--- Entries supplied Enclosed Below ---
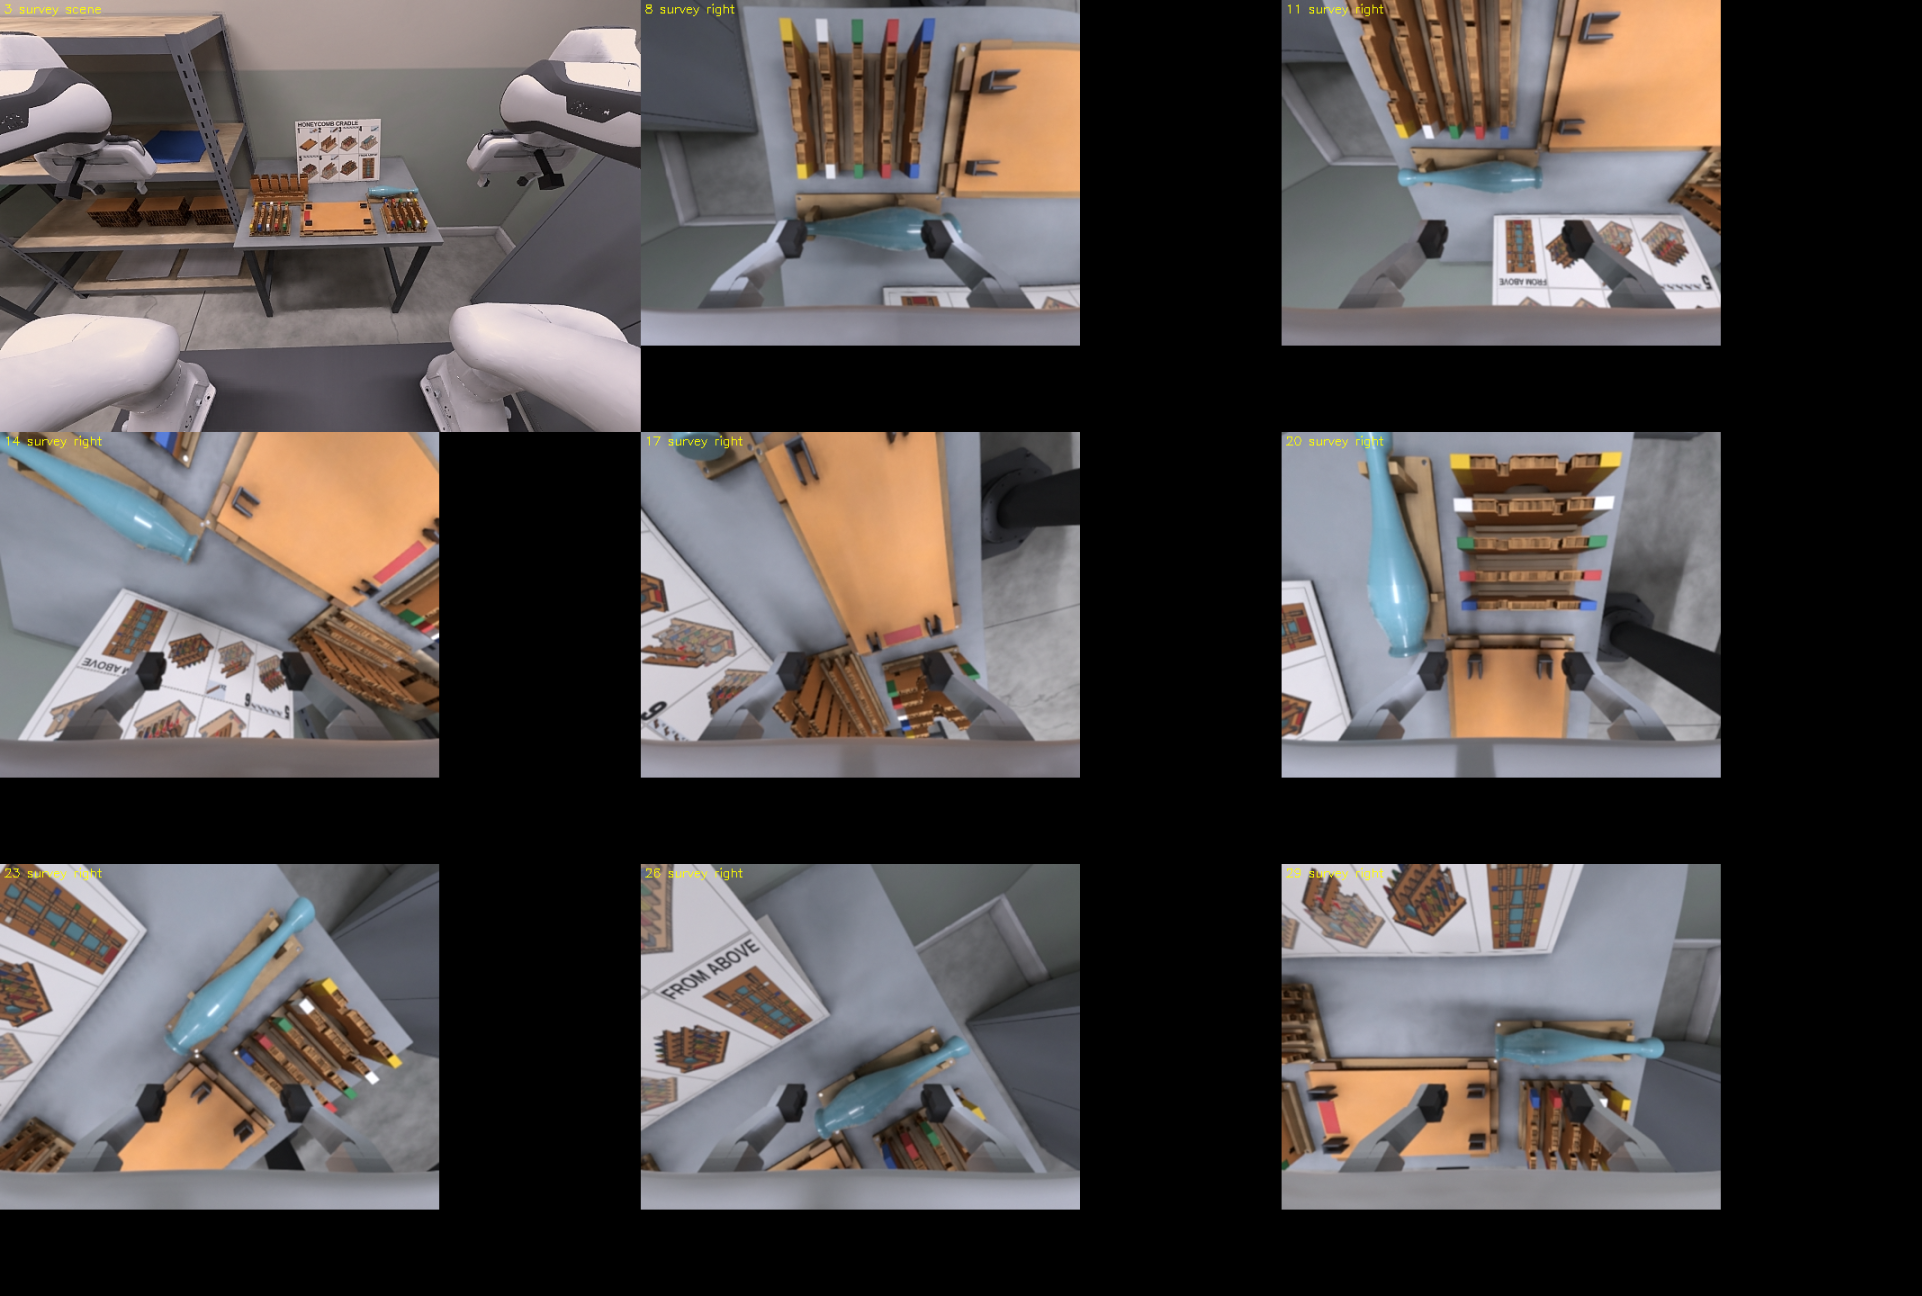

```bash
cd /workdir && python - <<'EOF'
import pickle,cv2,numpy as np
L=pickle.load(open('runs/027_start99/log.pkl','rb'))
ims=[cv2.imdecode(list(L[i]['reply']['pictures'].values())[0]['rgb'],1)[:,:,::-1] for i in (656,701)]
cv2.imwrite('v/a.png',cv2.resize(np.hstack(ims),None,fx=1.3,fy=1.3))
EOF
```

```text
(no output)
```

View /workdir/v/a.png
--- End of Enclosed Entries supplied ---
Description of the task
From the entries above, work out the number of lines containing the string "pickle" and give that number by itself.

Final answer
2